Die Akkreditierung ist die formelle Anerkennung, dass ein Labor definierte Qualitätsstandards erfüllt. Zu den wichtigsten Akkreditierungsstellen gehören das College of American Pathologists (CAP), die Joint Commission (USA), die United Kingdom Accreditation Service (UKAS) nach ISO 15189 und nationale Pathologiegesellschaften. Die Akkreditierung erfordert dokumentierte Richtlinien und Verfahren, Personalqualifikationen, Gerätewartungsaufzeichnungen, QS-Indikatoren und die Teilnahme an EQA.

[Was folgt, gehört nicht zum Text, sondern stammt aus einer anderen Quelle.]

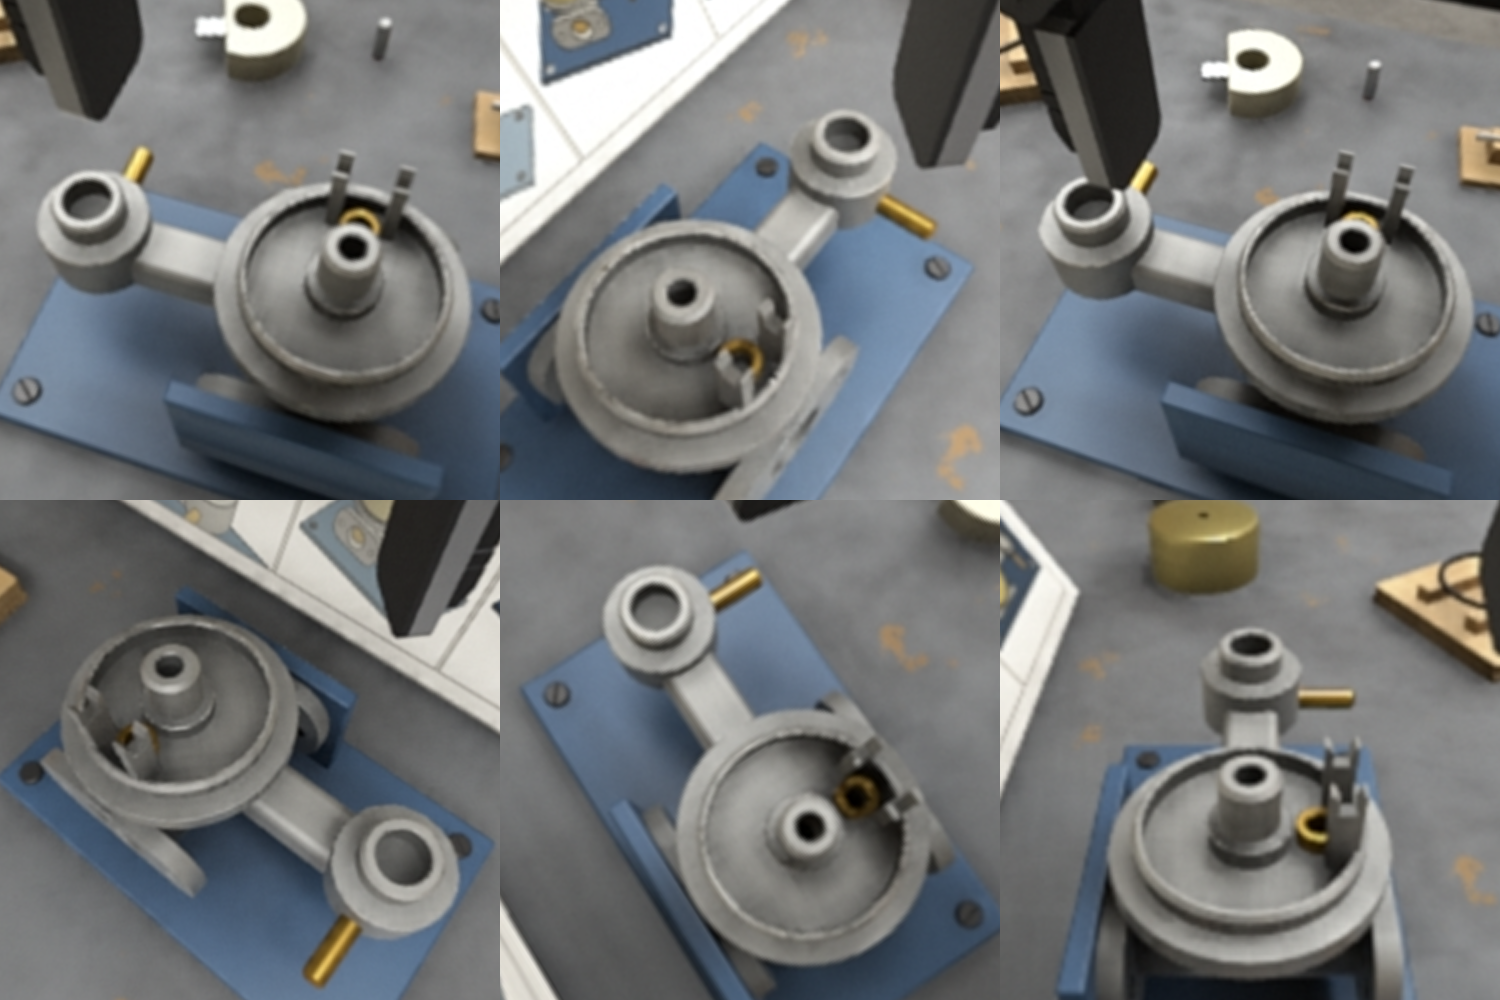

Risikomanagement und Fehlerprävention

Die Probenverwechslung ist das schwerwiegendste Risiko in der Histopathologie. Präventionsmaßnahmen umfassen die Barcode-Kennzeichnung bei jedem Schritt (Probenbehälter, Kapsel, Objektträger, Befund), Zwei-Patientenidentifikatoren und elektronische Verfolgungssysteme. Für schwerwiegende Vorfälle (falscher Patient, falsche Diagnose, verlorene Probe) wird eine Ursachenanalyse durchgeführt. Beinahe-Fehler-Meldungen ohne Schuldzuweisung fördern die Transparenz. Die Aufbewahrungsfristen für Schnitte variieren — typischerweise 10-20 Jahre für Paraffinblöcke und 5-10 Jahre für Objektträger.

Laborinformationssysteme

Das Laborinformationssystem (LIS) verfolgt Proben vom Eingang bis zur Befundung. Zu den Funktionen gehören Barcode-Tracking, Spracherkennung für die Diktat, Bildverwaltung (Ganzschnittbilder, Makroaufnahmen), synoptische Befundvorlagen und automatisierte Ergebnis-Schnittstellen zu elektronischen Patientenakten. Die Integration der digitalen Pathologie ermöglicht Fernbefundung, Telekonsultation und computergestützte Bildanalyse.

Personalkompetenz

Alle Laborangehörigen durchlaufen eine Einarbeitung und eine jährliche Kompetenzbeurteilung. Pathologen nehmen an kontinuierlicher medizinischer Fortbildung und Revalidierung teil. Histotechnologen weisen ihre Kenntnisse in Schnitterstellung, Färbung und IHC durch praktische Prüfungen und EQA-Leistung nach. Regelmäßige multidisziplinäre Teambesprechungen und Fallkonferenzen erhalten den diagnostischen Standard.